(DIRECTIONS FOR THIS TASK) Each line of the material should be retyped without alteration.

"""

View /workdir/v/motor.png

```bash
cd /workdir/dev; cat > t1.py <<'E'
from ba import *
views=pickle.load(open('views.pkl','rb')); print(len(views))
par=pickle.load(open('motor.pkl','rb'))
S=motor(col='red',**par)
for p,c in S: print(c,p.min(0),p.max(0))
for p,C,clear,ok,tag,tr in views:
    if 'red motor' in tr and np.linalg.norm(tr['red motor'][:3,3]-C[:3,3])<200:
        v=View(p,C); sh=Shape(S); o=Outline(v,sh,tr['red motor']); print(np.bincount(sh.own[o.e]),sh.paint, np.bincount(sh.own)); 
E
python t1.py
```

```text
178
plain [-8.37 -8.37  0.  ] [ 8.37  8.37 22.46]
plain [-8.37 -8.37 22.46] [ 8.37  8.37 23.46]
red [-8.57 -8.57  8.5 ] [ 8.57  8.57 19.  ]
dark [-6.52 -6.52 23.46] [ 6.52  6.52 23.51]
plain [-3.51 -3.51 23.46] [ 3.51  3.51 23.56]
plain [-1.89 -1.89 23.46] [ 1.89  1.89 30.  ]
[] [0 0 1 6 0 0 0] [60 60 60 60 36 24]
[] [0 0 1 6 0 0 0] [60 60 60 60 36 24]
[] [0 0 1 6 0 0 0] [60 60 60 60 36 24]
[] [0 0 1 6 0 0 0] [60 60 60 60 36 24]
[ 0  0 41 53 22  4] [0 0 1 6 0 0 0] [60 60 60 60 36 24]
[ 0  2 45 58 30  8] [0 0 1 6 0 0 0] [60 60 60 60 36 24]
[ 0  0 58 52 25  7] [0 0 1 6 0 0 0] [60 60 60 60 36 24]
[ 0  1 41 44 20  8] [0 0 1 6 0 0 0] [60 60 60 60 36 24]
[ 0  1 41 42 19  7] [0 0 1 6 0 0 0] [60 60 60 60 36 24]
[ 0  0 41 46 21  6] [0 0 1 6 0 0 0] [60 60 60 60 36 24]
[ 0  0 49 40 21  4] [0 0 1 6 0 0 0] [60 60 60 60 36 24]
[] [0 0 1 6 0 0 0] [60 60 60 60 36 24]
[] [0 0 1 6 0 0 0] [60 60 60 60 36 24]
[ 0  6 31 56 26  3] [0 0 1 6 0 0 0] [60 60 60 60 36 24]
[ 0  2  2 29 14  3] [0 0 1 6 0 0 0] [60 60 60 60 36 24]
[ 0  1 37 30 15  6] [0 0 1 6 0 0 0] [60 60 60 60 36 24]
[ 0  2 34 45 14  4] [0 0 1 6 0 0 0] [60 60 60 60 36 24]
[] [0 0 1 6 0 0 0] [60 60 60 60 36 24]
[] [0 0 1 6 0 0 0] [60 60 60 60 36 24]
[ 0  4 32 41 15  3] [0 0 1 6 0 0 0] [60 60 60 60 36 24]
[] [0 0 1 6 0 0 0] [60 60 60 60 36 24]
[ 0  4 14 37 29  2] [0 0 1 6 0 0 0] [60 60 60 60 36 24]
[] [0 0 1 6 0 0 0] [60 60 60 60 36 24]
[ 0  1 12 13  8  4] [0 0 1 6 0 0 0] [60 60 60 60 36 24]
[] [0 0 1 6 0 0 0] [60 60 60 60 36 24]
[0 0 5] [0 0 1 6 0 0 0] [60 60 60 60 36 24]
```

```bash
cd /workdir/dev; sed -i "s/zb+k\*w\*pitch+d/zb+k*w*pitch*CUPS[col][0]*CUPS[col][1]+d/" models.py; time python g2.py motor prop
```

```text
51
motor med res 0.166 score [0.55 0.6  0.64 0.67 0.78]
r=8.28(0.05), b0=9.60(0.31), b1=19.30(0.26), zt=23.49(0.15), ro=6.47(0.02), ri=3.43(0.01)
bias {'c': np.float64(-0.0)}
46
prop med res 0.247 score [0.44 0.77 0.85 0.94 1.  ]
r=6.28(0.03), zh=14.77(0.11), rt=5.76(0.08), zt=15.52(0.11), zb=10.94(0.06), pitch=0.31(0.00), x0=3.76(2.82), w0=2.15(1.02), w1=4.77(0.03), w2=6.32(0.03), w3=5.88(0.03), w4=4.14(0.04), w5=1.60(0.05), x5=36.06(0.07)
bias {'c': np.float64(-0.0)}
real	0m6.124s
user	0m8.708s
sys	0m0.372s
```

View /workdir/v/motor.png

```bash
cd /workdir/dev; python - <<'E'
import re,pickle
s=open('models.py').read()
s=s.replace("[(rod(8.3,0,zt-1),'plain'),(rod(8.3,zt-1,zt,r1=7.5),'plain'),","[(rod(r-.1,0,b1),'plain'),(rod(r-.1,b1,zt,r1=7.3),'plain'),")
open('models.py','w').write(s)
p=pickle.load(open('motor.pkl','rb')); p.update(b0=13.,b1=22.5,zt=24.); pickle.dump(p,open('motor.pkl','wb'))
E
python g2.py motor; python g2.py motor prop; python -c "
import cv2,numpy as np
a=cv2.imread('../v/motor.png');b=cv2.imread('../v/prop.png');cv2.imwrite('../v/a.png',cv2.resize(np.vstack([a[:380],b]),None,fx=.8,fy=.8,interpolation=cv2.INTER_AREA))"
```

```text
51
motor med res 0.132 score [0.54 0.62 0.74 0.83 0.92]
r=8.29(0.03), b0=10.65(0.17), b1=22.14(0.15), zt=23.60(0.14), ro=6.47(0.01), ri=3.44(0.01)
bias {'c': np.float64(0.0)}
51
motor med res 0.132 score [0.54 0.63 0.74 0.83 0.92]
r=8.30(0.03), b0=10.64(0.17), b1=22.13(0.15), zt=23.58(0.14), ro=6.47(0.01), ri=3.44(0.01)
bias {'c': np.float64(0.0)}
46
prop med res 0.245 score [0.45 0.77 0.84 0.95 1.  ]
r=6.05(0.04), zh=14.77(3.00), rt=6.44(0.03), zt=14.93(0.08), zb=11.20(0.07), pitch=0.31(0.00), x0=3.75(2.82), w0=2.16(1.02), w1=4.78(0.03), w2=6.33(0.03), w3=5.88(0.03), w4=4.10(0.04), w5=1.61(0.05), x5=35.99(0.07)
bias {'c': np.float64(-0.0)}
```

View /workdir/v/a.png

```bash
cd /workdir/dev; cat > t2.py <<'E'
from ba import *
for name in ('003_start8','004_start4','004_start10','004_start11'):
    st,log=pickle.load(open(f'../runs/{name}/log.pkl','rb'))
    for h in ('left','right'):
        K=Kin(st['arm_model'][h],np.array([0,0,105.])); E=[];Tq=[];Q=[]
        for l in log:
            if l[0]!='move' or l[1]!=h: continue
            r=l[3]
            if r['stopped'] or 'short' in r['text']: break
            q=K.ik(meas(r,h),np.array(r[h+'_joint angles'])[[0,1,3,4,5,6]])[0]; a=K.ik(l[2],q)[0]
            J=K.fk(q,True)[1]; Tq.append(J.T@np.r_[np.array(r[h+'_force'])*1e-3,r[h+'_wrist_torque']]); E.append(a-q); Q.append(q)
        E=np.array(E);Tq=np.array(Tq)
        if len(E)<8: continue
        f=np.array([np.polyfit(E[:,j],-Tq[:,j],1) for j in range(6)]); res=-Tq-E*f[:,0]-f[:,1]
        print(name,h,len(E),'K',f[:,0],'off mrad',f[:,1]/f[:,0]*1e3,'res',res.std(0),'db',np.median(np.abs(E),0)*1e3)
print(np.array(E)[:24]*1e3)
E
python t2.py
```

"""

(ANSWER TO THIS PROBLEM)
View /workdir/v/motor.png

```bash
cd /workdir/dev; cat > t1.py <<'E'
from ba import *
views=pickle.load(open('views.pkl','rb')); print(len(views))
par=pickle.load(open('motor.pkl','rb'))
S=motor(col='red',**par)
for p,c in S: print(c,p.min(0),p.max(0))
for p,C,clear,ok,tag,tr in views:
    if 'red motor' in tr and np.linalg.norm(tr['red motor'][:3,3]-C[:3,3])<200:
        v=View(p,C); sh=Shape(S); o=Outline(v,sh,tr['red motor']); print(np.bincount(sh.own[o.e]),sh.paint, np.bincount(sh.own)); 
E
python t1.py
```

```text
178
plain [-8.37 -8.37  0.  ] [ 8.37  8.37 22.46]
plain [-8.37 -8.37 22.46] [ 8.37  8.37 23.46]
red [-8.57 -8.57  8.5 ] [ 8.57  8.57 19.  ]
dark [-6.52 -6.52 23.46] [ 6.52  6.52 23.51]
plain [-3.51 -3.51 23.46] [ 3.51  3.51 23.56]
plain [-1.89 -1.89 23.46] [ 1.89  1.89 30.  ]
[] [0 0 1 6 0 0 0] [60 60 60 60 36 24]
[] [0 0 1 6 0 0 0] [60 60 60 60 36 24]
[] [0 0 1 6 0 0 0] [60 60 60 60 36 24]
[] [0 0 1 6 0 0 0] [60 60 60 60 36 24]
[ 0  0 41 53 22  4] [0 0 1 6 0 0 0] [60 60 60 60 36 24]
[ 0  2 45 58 30  8] [0 0 1 6 0 0 0] [60 60 60 60 36 24]
[ 0  0 58 52 25  7] [0 0 1 6 0 0 0] [60 60 60 60 36 24]
[ 0  1 41 44 20  8] [0 0 1 6 0 0 0] [60 60 60 60 36 24]
[ 0  1 41 42 19  7] [0 0 1 6 0 0 0] [60 60 60 60 36 24]
[ 0  0 41 46 21  6] [0 0 1 6 0 0 0] [60 60 60 60 36 24]
[ 0  0 49 40 21  4] [0 0 1 6 0 0 0] [60 60 60 60 36 24]
[] [0 0 1 6 0 0 0] [60 60 60 60 36 24]
[] [0 0 1 6 0 0 0] [60 60 60 60 36 24]
[ 0  6 31 56 26  3] [0 0 1 6 0 0 0] [60 60 60 60 36 24]
[ 0  2  2 29 14  3] [0 0 1 6 0 0 0] [60 60 60 60 36 24]
[ 0  1 37 30 15  6] [0 0 1 6 0 0 0] [60 60 60 60 36 24]
[ 0  2 34 45 14  4] [0 0 1 6 0 0 0] [60 60 60 60 36 24]
[] [0 0 1 6 0 0 0] [60 60 60 60 36 24]
[] [0 0 1 6 0 0 0] [60 60 60 60 36 24]
[ 0  4 32 41 15  3] [0 0 1 6 0 0 0] [60 60 60 60 36 24]
[] [0 0 1 6 0 0 0] [60 60 60 60 36 24]
[ 0  4 14 37 29  2] [0 0 1 6 0 0 0] [60 60 60 60 36 24]
[] [0 0 1 6 0 0 0] [60 60 60 60 36 24]
[ 0  1 12 13  8  4] [0 0 1 6 0 0 0] [60 60 60 60 36 24]
[] [0 0 1 6 0 0 0] [60 60 60 60 36 24]
[0 0 5] [0 0 1 6 0 0 0] [60 60 60 60 36 24]
```

```bash
cd /workdir/dev; sed -i "s/zb+k\*w\*pitch+d/zb+k*w*pitch*CUPS[col][0]*CUPS[col][1]+d/" models.py; time python g2.py motor prop
```

```text
51
motor med res 0.166 score [0.55 0.6  0.64 0.67 0.78]
r=8.28(0.05), b0=9.60(0.31), b1=19.30(0.26), zt=23.49(0.15), ro=6.47(0.02), ri=3.43(0.01)
bias {'c': np.float64(-0.0)}
46
prop med res 0.247 score [0.44 0.77 0.85 0.94 1.  ]
r=6.28(0.03), zh=14.77(0.11), rt=5.76(0.08), zt=15.52(0.11), zb=10.94(0.06), pitch=0.31(0.00), x0=3.76(2.82), w0=2.15(1.02), w1=4.77(0.03), w2=6.32(0.03), w3=5.88(0.03), w4=4.14(0.04), w5=1.60(0.05), x5=36.06(0.07)
bias {'c': np.float64(-0.0)}
real	0m6.124s
user	0m8.708s
sys	0m0.372s
```

View /workdir/v/motor.png

```bash
cd /workdir/dev; python - <<'E'
import re,pickle
s=open('models.py').read()
s=s.replace("[(rod(8.3,0,zt-1),'plain'),(rod(8.3,zt-1,zt,r1=7.5),'plain'),","[(rod(r-.1,0,b1),'plain'),(rod(r-.1,b1,zt,r1=7.3),'plain'),")
open('models.py','w').write(s)
p=pickle.load(open('motor.pkl','rb')); p.update(b0=13.,b1=22.5,zt=24.); pickle.dump(p,open('motor.pkl','wb'))
E
python g2.py motor; python g2.py motor prop; python -c "
import cv2,numpy as np
a=cv2.imread('../v/motor.png');b=cv2.imread('../v/prop.png');cv2.imwrite('../v/a.png',cv2.resize(np.vstack([a[:380],b]),None,fx=.8,fy=.8,interpolation=cv2.INTER_AREA))"
```

```text
51
motor med res 0.132 score [0.54 0.62 0.74 0.83 0.92]
r=8.29(0.03), b0=10.65(0.17), b1=22.14(0.15), zt=23.60(0.14), ro=6.47(0.01), ri=3.44(0.01)
bias {'c': np.float64(0.0)}
51
motor med res 0.132 score [0.54 0.63 0.74 0.83 0.92]
r=8.30(0.03), b0=10.64(0.17), b1=22.13(0.15), zt=23.58(0.14), ro=6.47(0.01), ri=3.44(0.01)
bias {'c': np.float64(0.0)}
46
prop med res 0.245 score [0.45 0.77 0.84 0.95 1.  ]
r=6.05(0.04), zh=14.77(3.00), rt=6.44(0.03), zt=14.93(0.08), zb=11.20(0.07), pitch=0.31(0.00), x0=3.75(2.82), w0=2.16(1.02), w1=4.78(0.03), w2=6.33(0.03), w3=5.88(0.03), w4=4.10(0.04), w5=1.61(0.05), x5=35.99(0.07)
bias {'c': np.float64(-0.0)}
```

View /workdir/v/a.png

```bash
cd /workdir/dev; cat > t2.py <<'E'
from ba import *
for name in ('003_start8','004_start4','004_start10','004_start11'):
    st,log=pickle.load(open(f'../runs/{name}/log.pkl','rb'))
    for h in ('left','right'):
        K=Kin(st['arm_model'][h],np.array([0,0,105.])); E=[];Tq=[];Q=[]
        for l in log:
            if l[0]!='move' or l[1]!=h: continue
            r=l[3]
            if r['stopped'] or 'short' in r['text']: break
            q=K.ik(meas(r,h),np.array(r[h+'_joint angles'])[[0,1,3,4,5,6]])[0]; a=K.ik(l[2],q)[0]
            J=K.fk(q,True)[1]; Tq.append(J.T@np.r_[np.array(r[h+'_force'])*1e-3,r[h+'_wrist_torque']]); E.append(a-q); Q.append(q)
        E=np.array(E);Tq=np.array(Tq)
        if len(E)<8: continue
        f=np.array([np.polyfit(E[:,j],-Tq[:,j],1) for j in range(6)]); res=-Tq-E*f[:,0]-f[:,1]
        print(name,h,len(E),'K',f[:,0],'off mrad',f[:,1]/f[:,0]*1e3,'res',res.std(0),'db',np.median(np.abs(E),0)*1e3)
print(np.array(E)[:24]*1e3)
E
python t2.py
```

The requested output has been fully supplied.